Some Irish people didn’t think Home Rule was enough. These people were nationalists and they wanted complete
independence
from Britain. Other people, who were unionists, mainly Protestants in the northern part of the country, didn’t want Home Rule at all. They wanted to stay as part of the United Kingdom and to have no parliament in Dublin. But most people were happy enough with the idea of Home Rule.
Then the war came, and Home Rule was put aside for the moment. Some of the people who were in favour of Home Rule began to think they would never get it, and some nationalists, who thought Home Rule was not enough in any case, were quite sure that Home Rule wasn’t ever going to happen, because they saw how powerful the unionists were in the London parliament. These people decided that the only way to get independence was to fight for it, and so they started to prepare for armed rebellion.
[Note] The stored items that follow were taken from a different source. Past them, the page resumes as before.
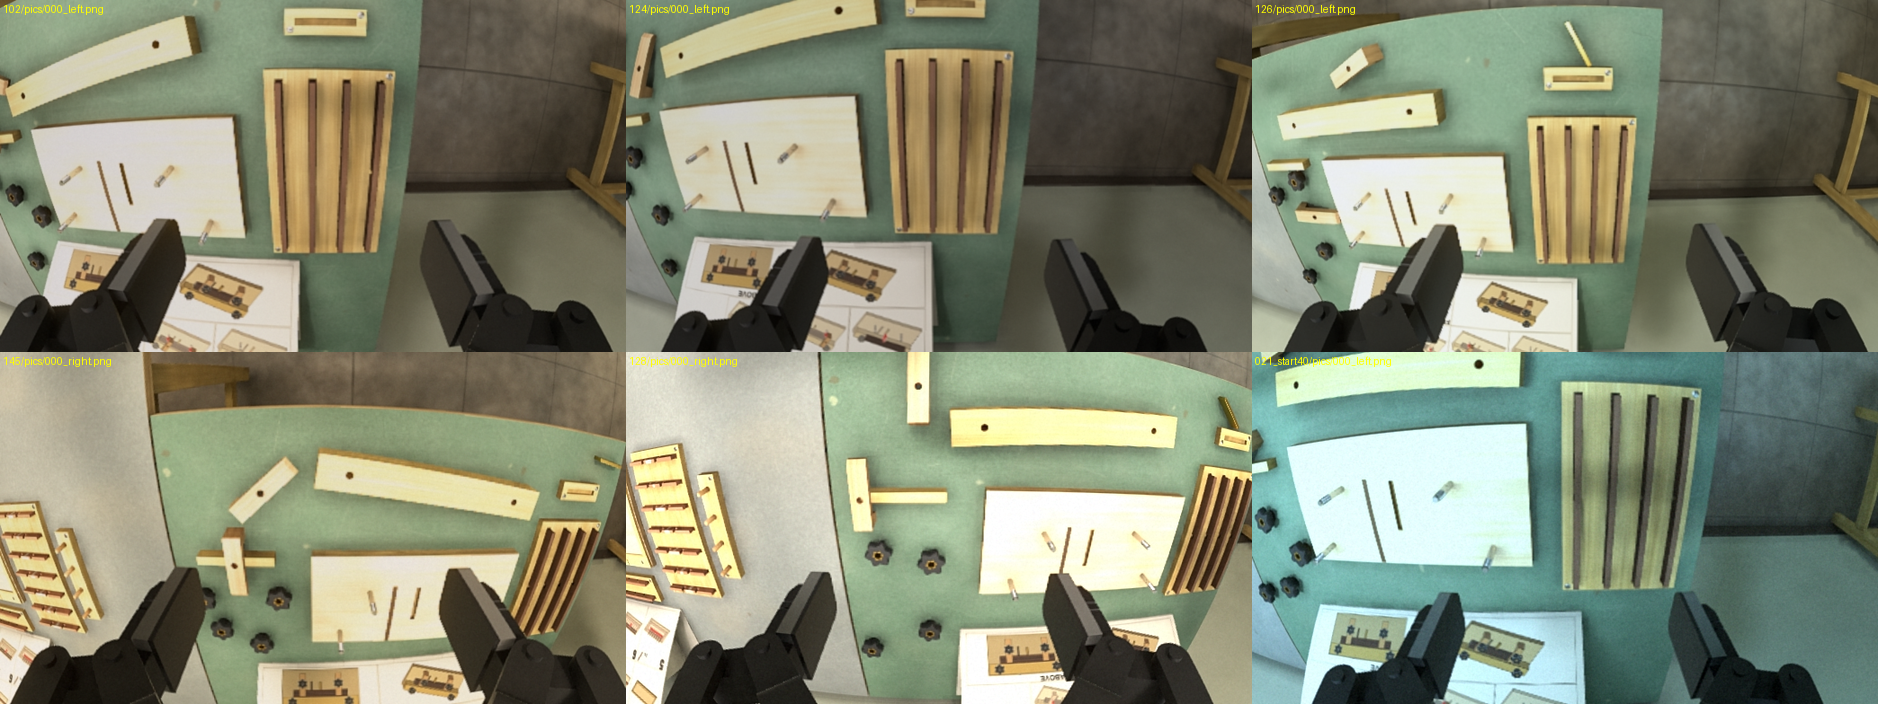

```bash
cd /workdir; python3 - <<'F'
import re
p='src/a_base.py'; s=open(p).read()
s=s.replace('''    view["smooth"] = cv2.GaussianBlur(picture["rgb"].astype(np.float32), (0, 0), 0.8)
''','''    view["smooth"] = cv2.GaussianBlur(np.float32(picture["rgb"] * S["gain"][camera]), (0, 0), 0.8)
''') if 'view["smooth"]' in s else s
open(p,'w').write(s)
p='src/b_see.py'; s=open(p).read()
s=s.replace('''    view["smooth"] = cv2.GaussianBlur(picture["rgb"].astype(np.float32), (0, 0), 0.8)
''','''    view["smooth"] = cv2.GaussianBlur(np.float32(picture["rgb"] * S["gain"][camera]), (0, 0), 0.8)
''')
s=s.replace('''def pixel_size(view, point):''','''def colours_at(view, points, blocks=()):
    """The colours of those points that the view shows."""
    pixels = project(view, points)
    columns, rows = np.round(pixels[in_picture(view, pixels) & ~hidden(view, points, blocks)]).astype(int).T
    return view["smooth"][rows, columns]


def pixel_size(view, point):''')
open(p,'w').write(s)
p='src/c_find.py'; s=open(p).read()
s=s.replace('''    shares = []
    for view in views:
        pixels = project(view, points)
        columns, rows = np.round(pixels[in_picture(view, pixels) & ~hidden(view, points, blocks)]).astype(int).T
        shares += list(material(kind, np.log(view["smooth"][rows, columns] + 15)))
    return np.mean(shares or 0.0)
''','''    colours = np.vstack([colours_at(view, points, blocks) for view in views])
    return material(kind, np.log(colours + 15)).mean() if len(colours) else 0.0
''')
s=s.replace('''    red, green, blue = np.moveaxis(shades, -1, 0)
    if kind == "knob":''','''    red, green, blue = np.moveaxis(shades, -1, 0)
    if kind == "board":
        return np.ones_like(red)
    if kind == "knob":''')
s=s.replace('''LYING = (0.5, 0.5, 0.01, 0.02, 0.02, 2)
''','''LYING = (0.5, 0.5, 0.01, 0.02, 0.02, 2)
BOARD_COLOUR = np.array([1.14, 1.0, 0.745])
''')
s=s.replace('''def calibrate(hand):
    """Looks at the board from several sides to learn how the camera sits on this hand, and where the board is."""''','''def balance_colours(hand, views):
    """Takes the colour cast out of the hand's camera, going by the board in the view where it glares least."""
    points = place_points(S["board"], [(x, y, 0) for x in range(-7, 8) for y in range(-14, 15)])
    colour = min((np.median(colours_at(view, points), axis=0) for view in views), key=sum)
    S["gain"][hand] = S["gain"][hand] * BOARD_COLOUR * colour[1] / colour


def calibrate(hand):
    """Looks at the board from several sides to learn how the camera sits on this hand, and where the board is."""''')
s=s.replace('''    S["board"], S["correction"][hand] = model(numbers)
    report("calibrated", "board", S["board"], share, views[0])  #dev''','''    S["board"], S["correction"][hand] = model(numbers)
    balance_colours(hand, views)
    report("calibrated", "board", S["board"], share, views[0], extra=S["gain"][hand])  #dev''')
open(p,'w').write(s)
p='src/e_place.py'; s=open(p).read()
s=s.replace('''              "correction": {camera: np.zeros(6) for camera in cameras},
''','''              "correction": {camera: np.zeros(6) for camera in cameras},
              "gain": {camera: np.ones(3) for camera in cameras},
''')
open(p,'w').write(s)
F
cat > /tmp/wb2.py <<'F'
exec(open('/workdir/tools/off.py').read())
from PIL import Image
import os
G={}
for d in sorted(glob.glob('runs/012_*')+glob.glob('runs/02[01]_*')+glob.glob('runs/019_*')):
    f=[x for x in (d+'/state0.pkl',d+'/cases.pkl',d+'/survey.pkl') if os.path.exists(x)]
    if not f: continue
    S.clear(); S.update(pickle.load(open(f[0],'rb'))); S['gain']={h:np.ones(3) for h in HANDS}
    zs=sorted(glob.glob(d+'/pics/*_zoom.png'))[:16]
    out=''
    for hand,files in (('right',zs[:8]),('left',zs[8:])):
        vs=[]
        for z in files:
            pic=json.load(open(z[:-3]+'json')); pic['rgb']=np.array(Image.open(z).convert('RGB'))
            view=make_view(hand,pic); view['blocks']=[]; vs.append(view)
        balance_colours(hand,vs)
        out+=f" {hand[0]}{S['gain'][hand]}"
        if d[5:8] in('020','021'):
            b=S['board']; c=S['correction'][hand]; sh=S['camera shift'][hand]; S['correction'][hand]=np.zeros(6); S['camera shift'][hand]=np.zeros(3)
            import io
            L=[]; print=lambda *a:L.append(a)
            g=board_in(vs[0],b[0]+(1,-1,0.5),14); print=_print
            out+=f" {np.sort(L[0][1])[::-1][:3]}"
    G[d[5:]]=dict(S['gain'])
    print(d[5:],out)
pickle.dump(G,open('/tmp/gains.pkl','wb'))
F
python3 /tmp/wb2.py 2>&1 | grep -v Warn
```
There were various private armies in Ireland at the time. The
unionists had the Ulster Volunteers, who were prepared to fight to make sure that Ireland stayed part of the United Kingdom, and the nationalists had the Irish Volunteers, who were prepared to fight to make sure that Ireland did break away from the United Kingdom. The Citizen Army was another, smaller army,
consisting
mainly of trade unionists, which was preparing for an industrial insurrection. The Citizen Army, led by James Connolly and Countess Constance Markievicz, joined up with the Irish
Volunteers
, and together they planned a Rising for Easter Sunday, 1916.
Eoin (John) MacNeill, who was the commander of the Irish Volunteers, was not too keen on the idea of an armed
insurrection
at that time, but he did in the end agree to the Rising when he heard that the Germans were sending arms to help the Irish. The Germans sent the arms, but they were caught as they came to harbour, and MacNeill decided that the Rising would fail and should be cancelled.
So he put a notice in the paper for Easter Sunday, cancelling the Rising. The other leaders of the Rising decided to go ahead anyway, without MacNeill, and so they did. They held the Rising on Easter Monday, one day late. The Volunteers, led by Patrick Pearse, Thomas Clarke and others, took over the General Post Office in the centre of Dublin and proclaimed the Irish Republic from the front of this building, and flew the Irish tricolour flag.
On the same day that the Rising was happening in Dublin, hundreds of other Irishmen were gassed in northern France, in the war.
The Rising lasted only a week, and in the end the Volunteers surrendered, mainly because they knew they couldn’t win against the mighty British army, and they wanted to prevent more violence and bloodshed. The people mostly thought they were mad, and Dubliners jeered at the Volunteers as they were arrested and marched off through the streets to be deported to prison camps in England for their rebellion.
But shortly after the Rising, the leaders were executed by the British – sixteen of them in the space of a few weeks. The
executions
made the people feel sorry for the rebels, and more people started to support them than had supported them at the time of the Rising.
After the war, Irish women were granted the vote, long before women in Britain. Within a few years of the end of World War I, Ireland had another armed rebellion, known as the War of
Independence
, followed by a civil war. Eventually, Ireland – or at least most of it – won its independence from Britain and is now a republic. A small part of the country, in the northeast, remained part of the United Kingdom. It is known as Northern Ireland.